LITTLE ROCK — The legislative committee that oversees the state lottery expressed disapproval Tuesday of the idea of adding monitor games, though the state Lottery Commission is not bound by the committee’s action.
After hearing a presentation by state Lottery Director Bishop Woosley on monitor games — a subject the Lottery Commission is expected to consider Wednesday — the oversight committee took the unusual step of approving a “motion of non-support” by Sen. Jimmy Hickey, R-Texarkana.
The motion passed in a voice vote in which some “no” votes were heard.
Woosley told the board he believes the 2009 state law that established the lottery, after voters approved a constitutional amendment to allow a lottery in 2008, allows the addition of monitor games. He cited a 2013 advisory opinion by Attorney General Dustin McDaniel that said no state law appeared to prohibit monitor games.
He said that if the games are added, players would buy tickets and then have the option of watching on a monitor to see the results of a drawing. Drawings for monitor games typically are held every four minutes, he said.
Keno and Quick Draw are the most played monitor lottery games, Woosley said. He said the Lottery Commission will consider launching a Bingo game.
Woosley said there has been a lot of misinformation about monitor games, with some erroneously claiming the monitors would be interactive.
“As most of you know, in Arkansas we’re prohibited from having any type of interactive monitor, any type of machine that will, based on you touching it, spit out a lottery ticket in any form or fashion,” he said.
Several members of the committee voiced reservations about the idea.
“I don’t know if that’s what people were thinking of when they voted for a lottery,” said Sen. Robert Thompson, D-Paragould, the committee’s chairman.
Sen. Missy Irvin, R-Mountain View, said she was concerned that allowing players to play every four minutes would encourage “addictive behavior,” much like slot machines in casinos.
Jerry Cox, president of the Christian conservative Family Council, told the panel that monitor games might not have interactive monitors to begin with, but it would only be a matter of time until someone proposed making them interactive. He also said he could imagine a retailer installing multiple monitors and creating “a little casino.”
Woosley also told the board the commission is exploring the idea of allowing people to use debit cards to buy lottery tickets. The state lottery law currently requires tickets to be purchased with cash, but Woosley said the commission may ask for a change to the law so that the lottery can keep up with the rest of the lottery industry.

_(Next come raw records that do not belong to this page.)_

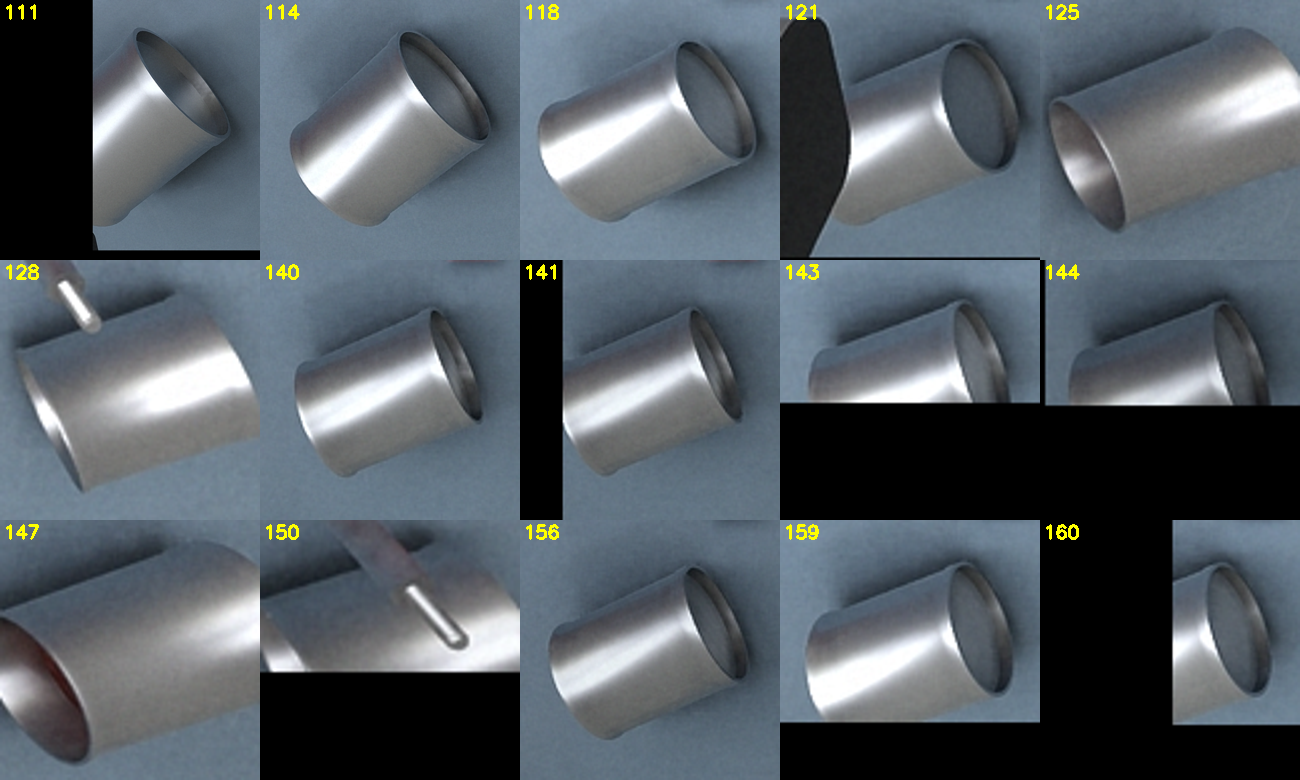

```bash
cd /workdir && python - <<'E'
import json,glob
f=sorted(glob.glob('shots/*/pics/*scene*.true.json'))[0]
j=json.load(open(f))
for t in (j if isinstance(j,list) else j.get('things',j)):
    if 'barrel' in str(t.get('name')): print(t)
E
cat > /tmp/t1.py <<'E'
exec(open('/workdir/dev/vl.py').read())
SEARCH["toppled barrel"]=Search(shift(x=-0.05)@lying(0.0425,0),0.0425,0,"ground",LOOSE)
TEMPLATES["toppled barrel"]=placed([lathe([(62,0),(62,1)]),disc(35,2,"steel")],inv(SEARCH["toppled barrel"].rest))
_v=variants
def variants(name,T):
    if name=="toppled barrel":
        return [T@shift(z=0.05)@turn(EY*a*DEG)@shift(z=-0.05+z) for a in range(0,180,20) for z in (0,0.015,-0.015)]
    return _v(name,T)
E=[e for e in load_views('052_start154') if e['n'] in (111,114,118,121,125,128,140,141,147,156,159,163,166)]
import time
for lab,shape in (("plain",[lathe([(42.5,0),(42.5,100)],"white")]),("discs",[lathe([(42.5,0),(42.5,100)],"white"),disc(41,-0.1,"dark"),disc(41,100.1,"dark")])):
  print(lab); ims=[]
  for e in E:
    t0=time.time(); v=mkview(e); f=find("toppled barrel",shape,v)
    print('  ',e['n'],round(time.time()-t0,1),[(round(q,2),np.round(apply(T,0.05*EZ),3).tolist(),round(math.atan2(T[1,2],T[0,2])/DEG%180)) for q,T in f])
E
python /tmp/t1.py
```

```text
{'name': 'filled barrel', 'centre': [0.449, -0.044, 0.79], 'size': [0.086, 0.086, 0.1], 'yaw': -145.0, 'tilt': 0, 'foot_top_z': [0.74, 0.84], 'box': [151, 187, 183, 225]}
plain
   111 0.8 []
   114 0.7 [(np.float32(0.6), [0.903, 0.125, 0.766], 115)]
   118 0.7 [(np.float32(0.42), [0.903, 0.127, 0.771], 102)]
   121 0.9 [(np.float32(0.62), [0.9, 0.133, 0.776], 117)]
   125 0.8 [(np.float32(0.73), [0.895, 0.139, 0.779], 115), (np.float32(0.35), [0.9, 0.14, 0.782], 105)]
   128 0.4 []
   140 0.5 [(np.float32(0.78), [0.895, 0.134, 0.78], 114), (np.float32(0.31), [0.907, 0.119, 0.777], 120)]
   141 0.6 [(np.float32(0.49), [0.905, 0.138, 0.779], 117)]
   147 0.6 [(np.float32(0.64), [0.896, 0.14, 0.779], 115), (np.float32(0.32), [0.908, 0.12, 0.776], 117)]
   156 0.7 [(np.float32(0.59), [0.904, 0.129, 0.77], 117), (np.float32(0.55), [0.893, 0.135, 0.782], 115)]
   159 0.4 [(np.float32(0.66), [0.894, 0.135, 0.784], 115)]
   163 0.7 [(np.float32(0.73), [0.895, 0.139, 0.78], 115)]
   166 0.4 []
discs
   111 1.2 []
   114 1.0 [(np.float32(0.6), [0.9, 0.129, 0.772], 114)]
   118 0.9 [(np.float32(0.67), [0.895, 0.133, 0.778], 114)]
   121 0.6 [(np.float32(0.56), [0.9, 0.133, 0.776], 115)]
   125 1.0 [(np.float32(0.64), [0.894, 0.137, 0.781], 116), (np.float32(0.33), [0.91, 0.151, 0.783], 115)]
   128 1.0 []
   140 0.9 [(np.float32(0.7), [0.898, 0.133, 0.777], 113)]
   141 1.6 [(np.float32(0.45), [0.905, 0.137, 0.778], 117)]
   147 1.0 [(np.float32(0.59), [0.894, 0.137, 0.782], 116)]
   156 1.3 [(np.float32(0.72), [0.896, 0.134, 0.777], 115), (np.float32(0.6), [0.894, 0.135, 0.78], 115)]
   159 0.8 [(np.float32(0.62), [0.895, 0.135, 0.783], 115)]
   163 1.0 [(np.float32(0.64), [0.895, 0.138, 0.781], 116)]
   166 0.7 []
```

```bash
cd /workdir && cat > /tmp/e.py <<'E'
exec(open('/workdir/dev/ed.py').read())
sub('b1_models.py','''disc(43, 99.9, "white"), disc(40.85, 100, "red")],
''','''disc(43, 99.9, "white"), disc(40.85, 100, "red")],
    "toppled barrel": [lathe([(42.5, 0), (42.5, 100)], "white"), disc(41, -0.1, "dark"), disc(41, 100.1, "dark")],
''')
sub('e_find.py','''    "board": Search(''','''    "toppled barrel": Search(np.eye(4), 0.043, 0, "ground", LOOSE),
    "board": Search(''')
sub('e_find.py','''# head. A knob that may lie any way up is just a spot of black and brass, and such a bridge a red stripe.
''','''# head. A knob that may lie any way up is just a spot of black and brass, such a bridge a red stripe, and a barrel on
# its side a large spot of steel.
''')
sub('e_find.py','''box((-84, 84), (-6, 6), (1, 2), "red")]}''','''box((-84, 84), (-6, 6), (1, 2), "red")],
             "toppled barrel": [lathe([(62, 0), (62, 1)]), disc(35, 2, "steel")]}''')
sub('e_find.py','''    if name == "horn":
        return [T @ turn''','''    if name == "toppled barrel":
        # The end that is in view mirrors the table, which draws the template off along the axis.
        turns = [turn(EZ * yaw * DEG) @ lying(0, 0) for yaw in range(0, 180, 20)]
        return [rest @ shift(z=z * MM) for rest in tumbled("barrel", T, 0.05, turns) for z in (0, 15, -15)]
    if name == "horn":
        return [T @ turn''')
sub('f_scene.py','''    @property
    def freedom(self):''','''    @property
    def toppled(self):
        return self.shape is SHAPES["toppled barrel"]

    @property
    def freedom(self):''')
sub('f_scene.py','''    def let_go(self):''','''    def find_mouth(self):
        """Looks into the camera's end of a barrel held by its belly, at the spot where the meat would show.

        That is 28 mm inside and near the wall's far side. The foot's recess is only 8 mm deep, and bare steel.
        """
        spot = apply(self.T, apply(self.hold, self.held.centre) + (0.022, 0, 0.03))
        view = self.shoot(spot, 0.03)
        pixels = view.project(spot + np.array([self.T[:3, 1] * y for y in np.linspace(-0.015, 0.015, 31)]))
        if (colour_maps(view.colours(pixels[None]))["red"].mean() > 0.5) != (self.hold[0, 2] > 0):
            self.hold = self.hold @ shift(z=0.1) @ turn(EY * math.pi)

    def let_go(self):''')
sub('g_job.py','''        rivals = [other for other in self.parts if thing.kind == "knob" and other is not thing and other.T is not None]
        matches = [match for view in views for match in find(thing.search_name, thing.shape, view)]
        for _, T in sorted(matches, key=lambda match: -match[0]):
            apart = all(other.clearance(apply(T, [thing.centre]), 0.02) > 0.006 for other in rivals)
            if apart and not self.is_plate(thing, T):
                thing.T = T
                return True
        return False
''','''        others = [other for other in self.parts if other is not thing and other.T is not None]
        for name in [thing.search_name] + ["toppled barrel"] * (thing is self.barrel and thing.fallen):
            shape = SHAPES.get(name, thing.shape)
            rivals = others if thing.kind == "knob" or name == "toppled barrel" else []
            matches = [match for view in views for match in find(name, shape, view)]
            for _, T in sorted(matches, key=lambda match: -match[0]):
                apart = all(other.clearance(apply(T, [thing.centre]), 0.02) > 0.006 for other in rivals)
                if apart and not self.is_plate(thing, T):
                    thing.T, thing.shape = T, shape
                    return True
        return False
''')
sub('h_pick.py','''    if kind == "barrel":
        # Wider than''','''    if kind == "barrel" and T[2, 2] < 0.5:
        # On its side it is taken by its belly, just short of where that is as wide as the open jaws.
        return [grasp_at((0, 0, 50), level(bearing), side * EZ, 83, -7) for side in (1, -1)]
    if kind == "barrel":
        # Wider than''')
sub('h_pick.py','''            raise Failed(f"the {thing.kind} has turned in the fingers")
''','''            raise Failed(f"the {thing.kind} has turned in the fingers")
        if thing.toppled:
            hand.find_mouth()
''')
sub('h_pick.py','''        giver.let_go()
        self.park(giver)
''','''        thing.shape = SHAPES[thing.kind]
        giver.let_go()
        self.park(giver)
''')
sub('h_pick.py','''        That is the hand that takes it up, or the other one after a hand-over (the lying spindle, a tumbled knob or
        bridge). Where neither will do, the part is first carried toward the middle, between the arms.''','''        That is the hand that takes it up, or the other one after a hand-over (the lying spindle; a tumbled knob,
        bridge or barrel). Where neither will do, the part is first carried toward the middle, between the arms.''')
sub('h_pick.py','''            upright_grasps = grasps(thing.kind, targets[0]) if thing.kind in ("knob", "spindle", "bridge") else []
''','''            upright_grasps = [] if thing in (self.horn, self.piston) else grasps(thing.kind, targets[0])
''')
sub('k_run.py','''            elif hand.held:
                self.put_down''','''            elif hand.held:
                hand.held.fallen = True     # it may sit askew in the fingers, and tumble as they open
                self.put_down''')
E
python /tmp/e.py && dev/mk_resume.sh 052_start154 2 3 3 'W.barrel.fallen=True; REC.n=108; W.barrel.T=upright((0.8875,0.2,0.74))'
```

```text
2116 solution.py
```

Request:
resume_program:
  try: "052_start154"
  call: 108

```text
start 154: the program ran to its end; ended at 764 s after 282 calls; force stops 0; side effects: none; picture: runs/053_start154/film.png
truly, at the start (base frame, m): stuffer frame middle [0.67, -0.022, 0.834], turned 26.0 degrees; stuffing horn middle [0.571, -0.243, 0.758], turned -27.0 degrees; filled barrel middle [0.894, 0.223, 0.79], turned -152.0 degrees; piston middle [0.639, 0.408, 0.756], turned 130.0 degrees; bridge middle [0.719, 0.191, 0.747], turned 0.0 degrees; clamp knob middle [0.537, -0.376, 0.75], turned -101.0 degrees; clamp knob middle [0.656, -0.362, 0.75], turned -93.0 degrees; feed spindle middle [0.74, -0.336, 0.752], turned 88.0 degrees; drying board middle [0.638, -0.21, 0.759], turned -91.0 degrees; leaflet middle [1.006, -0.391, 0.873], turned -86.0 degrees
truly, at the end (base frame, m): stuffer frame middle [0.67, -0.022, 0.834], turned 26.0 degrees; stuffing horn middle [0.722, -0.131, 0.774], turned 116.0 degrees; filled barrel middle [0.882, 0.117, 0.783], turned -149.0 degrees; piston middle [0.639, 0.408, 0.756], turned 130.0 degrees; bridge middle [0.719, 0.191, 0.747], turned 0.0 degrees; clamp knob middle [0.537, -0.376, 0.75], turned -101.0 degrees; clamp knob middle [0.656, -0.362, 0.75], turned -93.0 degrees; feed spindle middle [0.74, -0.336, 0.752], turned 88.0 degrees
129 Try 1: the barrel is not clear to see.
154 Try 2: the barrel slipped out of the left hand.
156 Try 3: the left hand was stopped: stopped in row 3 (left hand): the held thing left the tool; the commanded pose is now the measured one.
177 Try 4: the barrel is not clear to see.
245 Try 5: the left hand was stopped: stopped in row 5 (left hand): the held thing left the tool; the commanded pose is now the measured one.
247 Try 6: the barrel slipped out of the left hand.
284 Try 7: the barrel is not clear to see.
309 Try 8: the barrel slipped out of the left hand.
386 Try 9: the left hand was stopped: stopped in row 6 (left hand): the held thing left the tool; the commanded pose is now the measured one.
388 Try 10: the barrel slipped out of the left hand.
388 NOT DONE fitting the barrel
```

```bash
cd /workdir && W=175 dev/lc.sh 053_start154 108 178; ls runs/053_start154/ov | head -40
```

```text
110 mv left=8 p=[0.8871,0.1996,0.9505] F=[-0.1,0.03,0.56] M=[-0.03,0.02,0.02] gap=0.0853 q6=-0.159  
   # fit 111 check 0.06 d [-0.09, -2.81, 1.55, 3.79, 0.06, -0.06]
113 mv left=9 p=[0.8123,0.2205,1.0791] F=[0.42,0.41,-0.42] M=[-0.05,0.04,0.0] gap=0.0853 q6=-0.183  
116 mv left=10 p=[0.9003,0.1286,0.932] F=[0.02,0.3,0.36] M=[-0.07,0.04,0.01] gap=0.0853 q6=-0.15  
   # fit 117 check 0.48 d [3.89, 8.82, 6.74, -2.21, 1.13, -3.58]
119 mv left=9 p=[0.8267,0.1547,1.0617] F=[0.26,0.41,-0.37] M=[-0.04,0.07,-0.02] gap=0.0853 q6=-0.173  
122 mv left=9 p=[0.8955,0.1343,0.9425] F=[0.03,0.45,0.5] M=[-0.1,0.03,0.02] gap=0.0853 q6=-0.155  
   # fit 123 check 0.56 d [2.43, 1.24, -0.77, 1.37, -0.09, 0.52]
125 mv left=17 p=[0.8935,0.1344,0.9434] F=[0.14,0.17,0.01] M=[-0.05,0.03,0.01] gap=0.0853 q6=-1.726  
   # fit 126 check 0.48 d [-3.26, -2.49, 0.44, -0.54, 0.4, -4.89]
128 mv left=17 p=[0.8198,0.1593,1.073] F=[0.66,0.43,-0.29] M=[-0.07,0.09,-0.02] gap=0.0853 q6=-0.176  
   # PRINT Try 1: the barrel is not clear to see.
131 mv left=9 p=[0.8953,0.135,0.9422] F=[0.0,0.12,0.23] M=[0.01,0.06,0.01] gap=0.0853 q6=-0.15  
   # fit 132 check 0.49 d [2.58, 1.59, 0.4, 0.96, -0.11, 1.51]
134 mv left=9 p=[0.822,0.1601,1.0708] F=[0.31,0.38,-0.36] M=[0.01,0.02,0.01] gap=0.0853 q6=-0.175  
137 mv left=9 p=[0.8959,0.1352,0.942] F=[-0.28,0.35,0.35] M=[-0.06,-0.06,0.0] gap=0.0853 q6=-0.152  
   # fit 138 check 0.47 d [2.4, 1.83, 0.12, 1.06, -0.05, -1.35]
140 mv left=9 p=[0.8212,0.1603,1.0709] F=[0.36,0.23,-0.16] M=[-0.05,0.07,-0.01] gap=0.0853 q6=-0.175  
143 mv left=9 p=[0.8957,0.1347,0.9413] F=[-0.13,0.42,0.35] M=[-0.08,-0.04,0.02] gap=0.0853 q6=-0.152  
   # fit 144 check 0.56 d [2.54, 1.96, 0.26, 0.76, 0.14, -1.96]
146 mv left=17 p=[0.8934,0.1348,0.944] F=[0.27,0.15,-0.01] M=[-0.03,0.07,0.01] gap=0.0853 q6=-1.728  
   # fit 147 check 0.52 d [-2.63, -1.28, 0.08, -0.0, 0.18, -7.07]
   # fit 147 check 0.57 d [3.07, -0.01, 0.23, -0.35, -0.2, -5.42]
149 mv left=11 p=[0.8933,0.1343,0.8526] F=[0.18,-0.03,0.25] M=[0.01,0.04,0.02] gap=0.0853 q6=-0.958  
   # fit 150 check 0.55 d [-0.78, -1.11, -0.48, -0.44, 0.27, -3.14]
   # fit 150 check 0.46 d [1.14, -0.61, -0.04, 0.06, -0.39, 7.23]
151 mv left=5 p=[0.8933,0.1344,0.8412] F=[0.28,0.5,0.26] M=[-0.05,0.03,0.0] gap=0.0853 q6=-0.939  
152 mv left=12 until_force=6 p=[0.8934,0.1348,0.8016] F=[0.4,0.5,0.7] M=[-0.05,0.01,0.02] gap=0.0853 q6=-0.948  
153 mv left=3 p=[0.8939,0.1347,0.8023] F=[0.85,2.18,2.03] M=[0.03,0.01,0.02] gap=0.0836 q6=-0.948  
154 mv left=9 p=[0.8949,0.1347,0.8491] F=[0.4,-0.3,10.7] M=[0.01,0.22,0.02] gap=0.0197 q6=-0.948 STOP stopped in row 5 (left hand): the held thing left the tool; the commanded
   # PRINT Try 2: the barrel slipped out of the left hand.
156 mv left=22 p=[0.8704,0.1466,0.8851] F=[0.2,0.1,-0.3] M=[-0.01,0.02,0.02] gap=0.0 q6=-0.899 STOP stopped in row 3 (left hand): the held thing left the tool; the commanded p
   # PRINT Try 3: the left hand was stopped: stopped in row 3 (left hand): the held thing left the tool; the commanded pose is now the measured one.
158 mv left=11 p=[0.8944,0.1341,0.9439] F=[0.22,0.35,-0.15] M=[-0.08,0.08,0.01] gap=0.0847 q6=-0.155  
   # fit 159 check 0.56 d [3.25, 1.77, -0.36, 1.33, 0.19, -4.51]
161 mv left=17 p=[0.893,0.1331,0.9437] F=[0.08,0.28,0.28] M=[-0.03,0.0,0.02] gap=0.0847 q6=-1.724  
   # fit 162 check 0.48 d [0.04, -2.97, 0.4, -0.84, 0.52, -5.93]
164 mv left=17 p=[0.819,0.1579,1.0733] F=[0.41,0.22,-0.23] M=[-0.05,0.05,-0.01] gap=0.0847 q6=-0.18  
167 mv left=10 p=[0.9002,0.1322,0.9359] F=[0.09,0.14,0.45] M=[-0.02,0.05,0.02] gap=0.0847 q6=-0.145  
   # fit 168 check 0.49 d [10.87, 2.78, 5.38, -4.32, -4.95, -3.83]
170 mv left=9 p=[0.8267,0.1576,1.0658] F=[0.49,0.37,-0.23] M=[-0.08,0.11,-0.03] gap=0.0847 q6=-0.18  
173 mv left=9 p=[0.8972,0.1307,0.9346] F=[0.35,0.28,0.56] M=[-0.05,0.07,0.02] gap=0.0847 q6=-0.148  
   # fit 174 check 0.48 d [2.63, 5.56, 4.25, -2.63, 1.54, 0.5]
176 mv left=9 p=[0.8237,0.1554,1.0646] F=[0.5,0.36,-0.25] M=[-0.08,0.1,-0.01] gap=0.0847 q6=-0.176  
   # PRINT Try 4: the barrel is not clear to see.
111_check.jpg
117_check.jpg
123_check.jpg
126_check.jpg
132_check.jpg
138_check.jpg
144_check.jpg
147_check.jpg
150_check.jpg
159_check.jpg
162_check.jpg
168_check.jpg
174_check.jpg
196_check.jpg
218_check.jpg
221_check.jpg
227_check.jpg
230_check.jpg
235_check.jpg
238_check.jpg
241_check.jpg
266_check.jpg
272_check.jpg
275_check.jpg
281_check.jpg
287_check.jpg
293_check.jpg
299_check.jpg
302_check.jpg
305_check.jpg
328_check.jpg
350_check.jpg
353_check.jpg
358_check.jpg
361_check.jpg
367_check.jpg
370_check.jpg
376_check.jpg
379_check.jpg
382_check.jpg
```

Thirty-seven state lotteries allow debit card purchases. Woosley said 10 of them allow retailers to decide whether to permit debit card purchases, which is the approach the Arkansas Lottery Commission is considering.
Polly Martin, president of the Arkansas Grocers and Retail Merchants Association, told the committee the transaction fees on debit cards could make it impossible for some retailers to make a profit if they began accepting debit cards from lottery players. She also said that giving retailers a choice would not matter.
“If your competition across the street takes debit cards, you’re going to have to take them too,” she said.
Woosley said the lottery is looking for ways to boost flagging ticket sales. The lottery’s net revenue for the fiscal year to date was $55.5 million as of the end of March, down from $67.2 million at the same time in 2013, he said.
In February, lottery officials revised their forecast of net revenue for the current fiscal year from $89.5 million down to $82.8 million.
Woosley attributed the declining revenue to a number of factors, including changes to the multi-state Powerball game that raised the ticket price and lowered the odds of winning; a predictable waning of the excitement that followed the lottery’s 2009 launch; and decisions to launch a variety of new offerings in the lottery’s early months instead of saving them to roll out over a period of years.
“We kind of fired all the shots at once,” Woosley said, referring to decisions made under the leadership of his predecessor, Ernie Passailaigue.